There is urgency to making such investments. NOAA’s around-the-clock monitoring of global atmospheric CO2 indicates the rate of increase has never been higher than during the past three years, accelerating the ocean acidification process.

This is why, in the most ambitious step ever taken by the US to address climate change, President Obama has called for 1,000 US power plants to reduce emissions by 32 percent by 2030, as compared with 2005 levels. This reduction equals the annual output of 150 million cars, or two-thirds of all US passenger vehicles.

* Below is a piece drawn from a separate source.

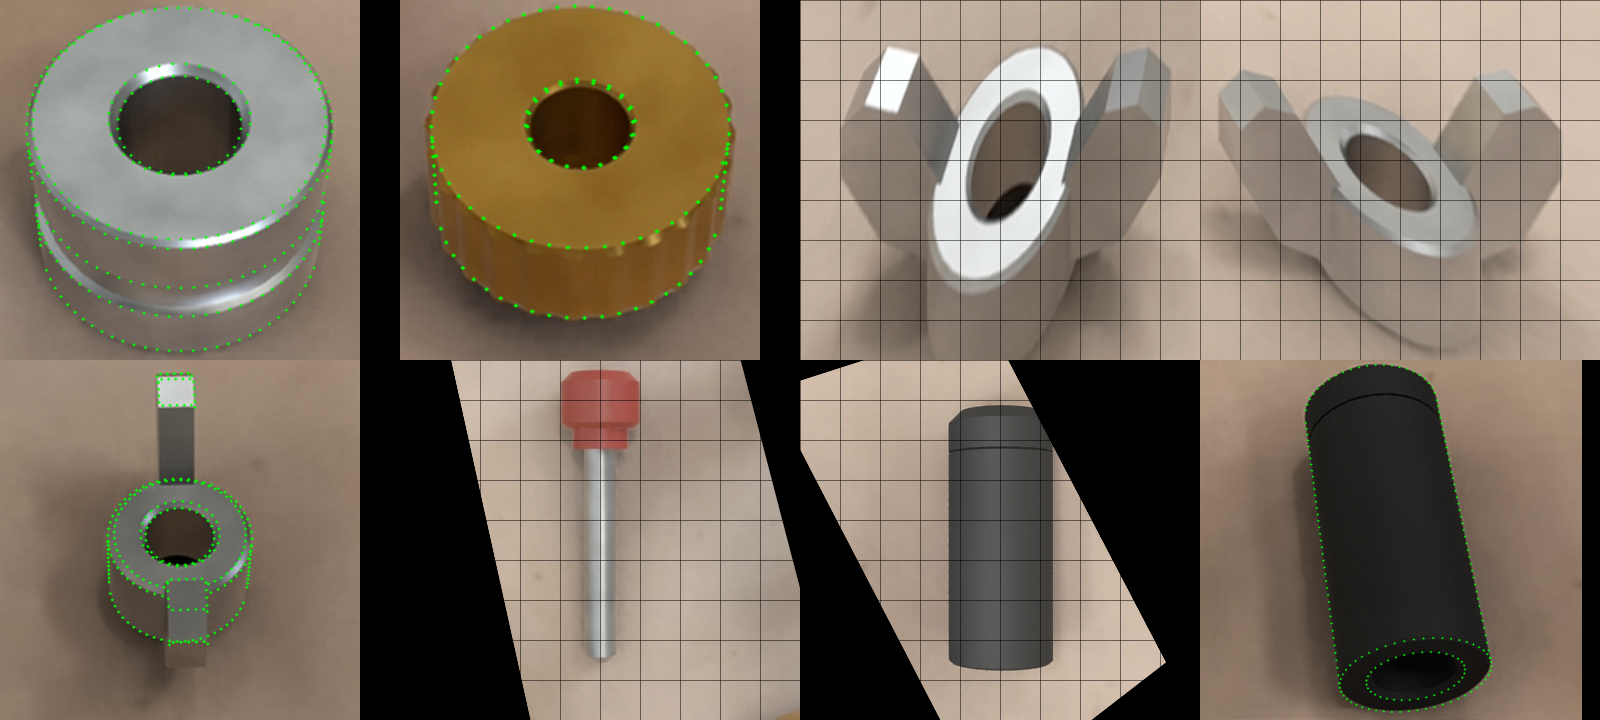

To forecast ocean and coastal conditions and understand implications all along the food chain, observations are essential. In the mid-2000s, ocean acidification nearly collapsed the $117 million West Coast shellfish industry until coastal monitoring strengthened by the fuller offshore picture provided by the NOAA Ocean Acidification Program and the real-time data of U.S. Integrated Ocean Observing System® buoys provided an early warning system. Signaling the approach of acidified seawater enables hatchery managers to schedule production when water quality is right. In 2014, a NOAA-led study showed that acidified water was emerging off the coasts of Alaska’s already most vulnerable communities, allowing scientific insight to be factored into adaptive and mitigation strategies. In Maine, a broad coalition is considering monitoring local drivers such as industrial, agricultural and urban run-off to understand how they might be adding to the problem.
To prevent ocean acidification from being a game-changer, robust forecasting capabilities and public/private partnerships are needed to interpret not only the global picture but regional and community conditions. For this reason, NOAA co-leads the pioneering 30-nation Global Ocean Acidification Observing Network designed to monitor the progression of acidification and identify those areas of highest risk.